Ditch Your New Year Resolutions. Here’s How to Reset Instead.

Did you know that roughly 80% of New Year’s resolutions fail by February? This year, rather than set yourself up for failure, try a “reset” instead. Whether your “New Year, New Me” goals include weight loss, eating healthier, starting or expanding your business, investing in real estate or spending more quality time with your family, here’s how to reach your 2022 goals no matter how ambitious they may be.

1. Get Clear on What Matters Most

It’s easy to approach the new year with an over-eager to-do list disguised as goals and resolutions, but have much thought have you put into WHY you set those goals in the first place? Why are they important to you? How would achieving these goals influence your life?

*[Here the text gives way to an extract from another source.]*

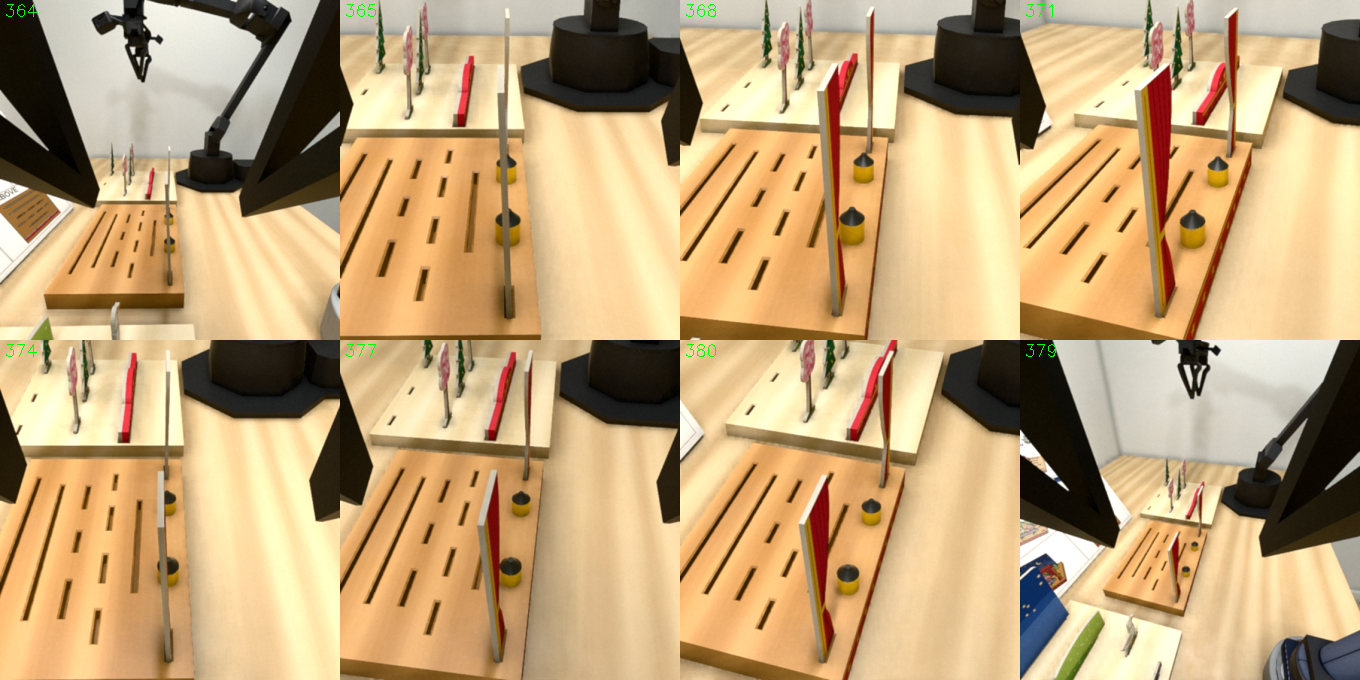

If you can’t answer these questions easily, you may need to consider clarifying your goals prior to embarking on achieving them this year. Uncertainty about your goals creates room for indifference, confusion, and distance between your aspirations. This is a recipe for having them fizzle out sooner than you can say “Happy New Year!”

We recommend setting time aside to really determine what matters to you and focus only on the activities that bring you closer to those things. A goal can quickly become just another thing to do when there is no meaning behind it. Getting clear on what matters to you will help filter out unnecessary aims that really won’t make a difference if you reach them or not.

Photo by Ketut Subiyanto from Pexels

2. Focus on Self-Care

For a clean slate and to prevent burnout, schedule in tons of you-time this year. Your self-care routine may look different from the next person, but whether it’s taking more bubble baths, journaling, committing to an exercise routine or taking your meditation practice to the next level, loving up on you has proven positive results, including increased productivity.

3. If it Isn’t Broken… Don’t Fix It

Some try to set goals and make life changes in the new year because that is what everyone else is doing. Instead of jumping on the wagon for the sake of tradition or trend, consider not changing much about yourself or your life, if anything. According to a Psychology Today article, you may not be ready for change anyways, which is why creating a New Year resolution may more than likely end in failure. If you find yourself making and breaking resolutions every year, you may be comfortable where you are and change may be unnecessary.

4. Create (Doable) Short-Term Tasks That Tie into Your Long-Term Goal

If you can take your goals and put them into bite-sized action plans, you are more likely to achieve them. Instead of coming up with overwhelming goals that can easily discourage you, create easy, doable tasks that help you reach your larger goals overall. Start small. Start simple. For example, if one of your goals is to lose 20 pounds before the summer, set a goal to lose three to four pounds a month, rather than burn yourself out, hitting the gym and going on diets you can’t commit to in the long-term. Ask yourself, “What smaller, day-to-day thing I can do that will help me stay on track?”